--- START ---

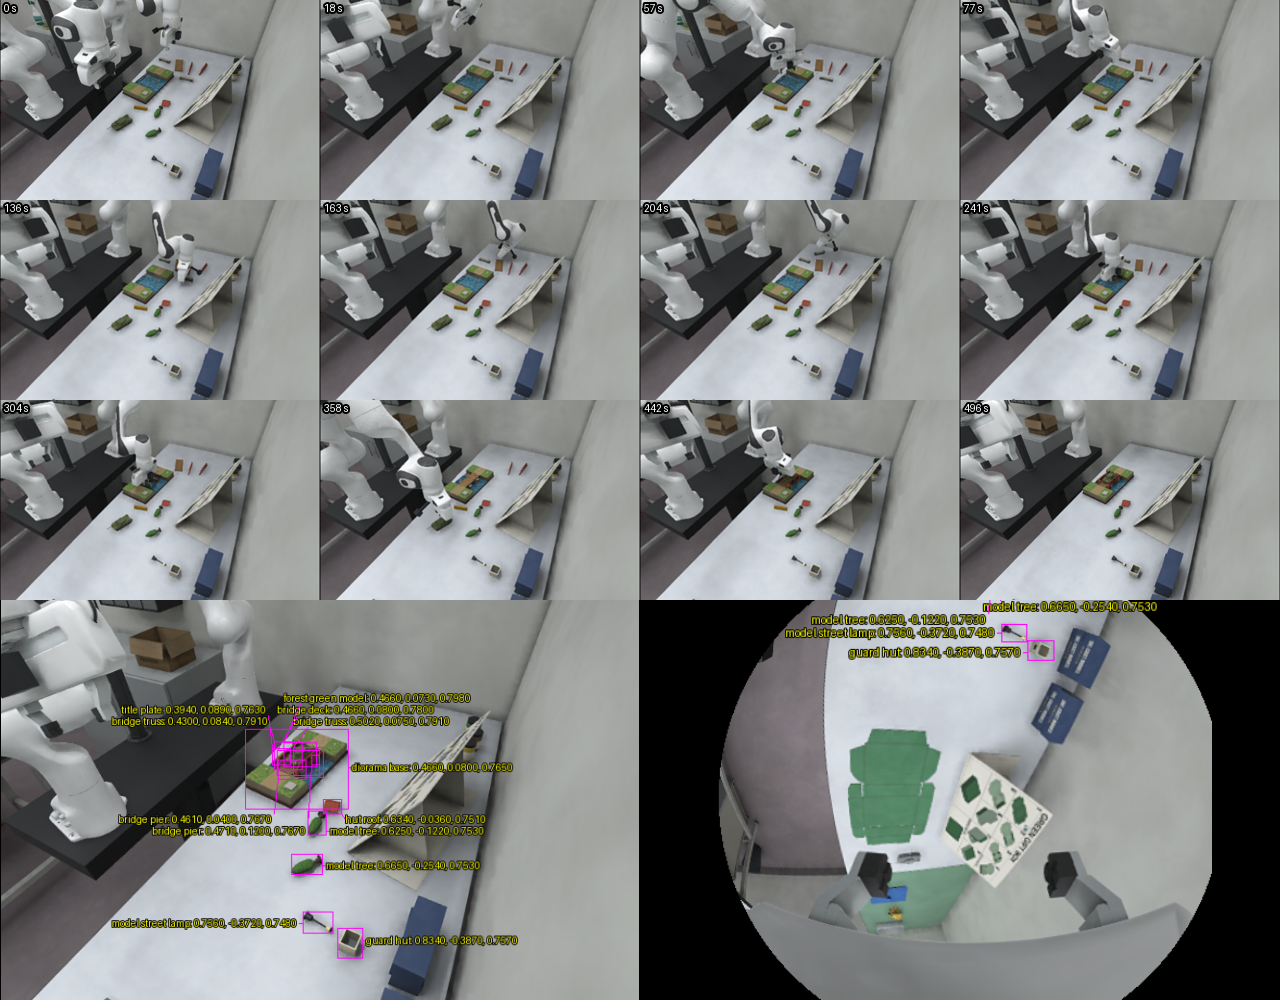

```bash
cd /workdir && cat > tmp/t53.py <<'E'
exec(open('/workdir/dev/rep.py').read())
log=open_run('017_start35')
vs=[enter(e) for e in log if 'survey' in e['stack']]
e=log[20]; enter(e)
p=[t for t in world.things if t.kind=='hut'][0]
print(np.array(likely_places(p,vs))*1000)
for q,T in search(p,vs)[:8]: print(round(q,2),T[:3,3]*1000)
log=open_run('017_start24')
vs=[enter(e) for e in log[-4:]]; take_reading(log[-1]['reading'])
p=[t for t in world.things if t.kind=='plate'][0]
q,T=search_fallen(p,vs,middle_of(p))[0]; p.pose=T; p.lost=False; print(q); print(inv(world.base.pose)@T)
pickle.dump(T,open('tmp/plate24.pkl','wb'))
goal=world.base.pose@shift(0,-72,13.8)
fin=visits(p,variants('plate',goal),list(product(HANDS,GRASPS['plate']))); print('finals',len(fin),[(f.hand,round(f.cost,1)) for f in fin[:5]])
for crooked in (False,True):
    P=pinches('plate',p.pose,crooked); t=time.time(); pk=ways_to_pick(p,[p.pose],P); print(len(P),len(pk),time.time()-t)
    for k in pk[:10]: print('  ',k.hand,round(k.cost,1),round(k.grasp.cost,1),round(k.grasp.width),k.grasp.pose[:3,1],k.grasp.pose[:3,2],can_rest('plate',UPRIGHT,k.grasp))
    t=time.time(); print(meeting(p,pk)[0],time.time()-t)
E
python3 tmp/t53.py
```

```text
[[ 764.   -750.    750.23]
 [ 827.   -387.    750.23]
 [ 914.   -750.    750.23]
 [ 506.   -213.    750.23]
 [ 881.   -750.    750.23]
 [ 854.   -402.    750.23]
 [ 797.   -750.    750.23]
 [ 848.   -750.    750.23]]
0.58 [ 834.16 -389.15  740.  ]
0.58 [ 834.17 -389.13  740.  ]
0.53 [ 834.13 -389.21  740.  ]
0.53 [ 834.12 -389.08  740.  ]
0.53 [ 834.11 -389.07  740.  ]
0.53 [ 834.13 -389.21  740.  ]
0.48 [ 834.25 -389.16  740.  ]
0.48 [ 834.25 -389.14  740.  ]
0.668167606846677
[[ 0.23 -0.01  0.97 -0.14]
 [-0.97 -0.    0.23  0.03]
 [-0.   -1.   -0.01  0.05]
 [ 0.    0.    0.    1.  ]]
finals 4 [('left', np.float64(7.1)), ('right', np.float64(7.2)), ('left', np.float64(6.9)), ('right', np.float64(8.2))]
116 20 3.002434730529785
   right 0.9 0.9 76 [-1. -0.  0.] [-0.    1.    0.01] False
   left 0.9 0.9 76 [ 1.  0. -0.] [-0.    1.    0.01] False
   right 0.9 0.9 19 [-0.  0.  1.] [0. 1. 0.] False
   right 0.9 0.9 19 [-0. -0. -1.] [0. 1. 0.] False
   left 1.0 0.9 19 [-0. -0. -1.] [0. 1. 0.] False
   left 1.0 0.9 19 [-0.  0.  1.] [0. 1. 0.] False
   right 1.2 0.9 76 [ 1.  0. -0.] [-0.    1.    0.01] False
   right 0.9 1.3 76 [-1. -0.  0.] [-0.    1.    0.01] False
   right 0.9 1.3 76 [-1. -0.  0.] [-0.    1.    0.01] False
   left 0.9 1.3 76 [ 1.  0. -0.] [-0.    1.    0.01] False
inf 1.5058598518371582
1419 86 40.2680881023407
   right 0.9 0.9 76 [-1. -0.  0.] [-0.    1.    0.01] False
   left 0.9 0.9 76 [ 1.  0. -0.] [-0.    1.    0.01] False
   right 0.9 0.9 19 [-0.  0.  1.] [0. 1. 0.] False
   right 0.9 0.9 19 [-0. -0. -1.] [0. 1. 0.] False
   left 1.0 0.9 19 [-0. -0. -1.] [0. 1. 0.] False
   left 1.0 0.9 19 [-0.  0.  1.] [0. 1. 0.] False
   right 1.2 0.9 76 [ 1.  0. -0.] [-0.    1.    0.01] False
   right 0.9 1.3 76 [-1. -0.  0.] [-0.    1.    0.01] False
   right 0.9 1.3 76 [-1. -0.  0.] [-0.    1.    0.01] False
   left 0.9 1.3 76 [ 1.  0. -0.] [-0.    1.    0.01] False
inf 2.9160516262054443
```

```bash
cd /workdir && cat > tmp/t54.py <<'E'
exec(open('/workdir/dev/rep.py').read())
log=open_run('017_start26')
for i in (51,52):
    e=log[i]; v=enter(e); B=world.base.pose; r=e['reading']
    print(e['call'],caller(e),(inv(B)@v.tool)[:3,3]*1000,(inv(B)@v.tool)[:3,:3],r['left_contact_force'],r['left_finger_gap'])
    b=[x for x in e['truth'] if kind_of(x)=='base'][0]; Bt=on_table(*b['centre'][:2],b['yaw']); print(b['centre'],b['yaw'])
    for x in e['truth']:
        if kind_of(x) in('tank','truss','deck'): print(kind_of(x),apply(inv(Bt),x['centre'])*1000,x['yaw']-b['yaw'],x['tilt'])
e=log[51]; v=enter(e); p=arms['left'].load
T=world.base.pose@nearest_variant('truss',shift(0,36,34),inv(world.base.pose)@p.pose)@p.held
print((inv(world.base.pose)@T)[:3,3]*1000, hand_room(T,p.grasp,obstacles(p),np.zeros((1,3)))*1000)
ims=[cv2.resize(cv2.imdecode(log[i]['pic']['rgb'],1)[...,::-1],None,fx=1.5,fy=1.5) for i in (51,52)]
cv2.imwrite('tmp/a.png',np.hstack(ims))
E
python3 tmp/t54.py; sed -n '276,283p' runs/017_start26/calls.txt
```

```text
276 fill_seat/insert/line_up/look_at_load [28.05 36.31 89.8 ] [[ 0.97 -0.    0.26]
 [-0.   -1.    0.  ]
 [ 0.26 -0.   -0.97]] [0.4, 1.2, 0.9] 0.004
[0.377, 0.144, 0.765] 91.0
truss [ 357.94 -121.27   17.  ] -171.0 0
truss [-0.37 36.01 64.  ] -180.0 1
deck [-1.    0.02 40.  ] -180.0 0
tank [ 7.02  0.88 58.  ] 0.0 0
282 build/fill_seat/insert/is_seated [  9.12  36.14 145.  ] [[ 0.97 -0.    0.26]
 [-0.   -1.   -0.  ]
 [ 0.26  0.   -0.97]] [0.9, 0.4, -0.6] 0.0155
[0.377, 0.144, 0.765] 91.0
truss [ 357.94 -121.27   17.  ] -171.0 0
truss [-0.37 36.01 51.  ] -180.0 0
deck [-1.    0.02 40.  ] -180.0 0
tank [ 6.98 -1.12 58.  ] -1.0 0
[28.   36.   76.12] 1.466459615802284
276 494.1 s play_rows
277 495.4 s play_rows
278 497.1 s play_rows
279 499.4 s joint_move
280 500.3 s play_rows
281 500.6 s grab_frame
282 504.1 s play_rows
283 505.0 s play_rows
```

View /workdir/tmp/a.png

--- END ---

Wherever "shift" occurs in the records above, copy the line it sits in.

goal=world.base.pose@shift(0,-72,13.8)
T=world.base.pose@nearest_variant('truss',shift(0,36,34),inv(world.base.pose)@p.pose)@p.held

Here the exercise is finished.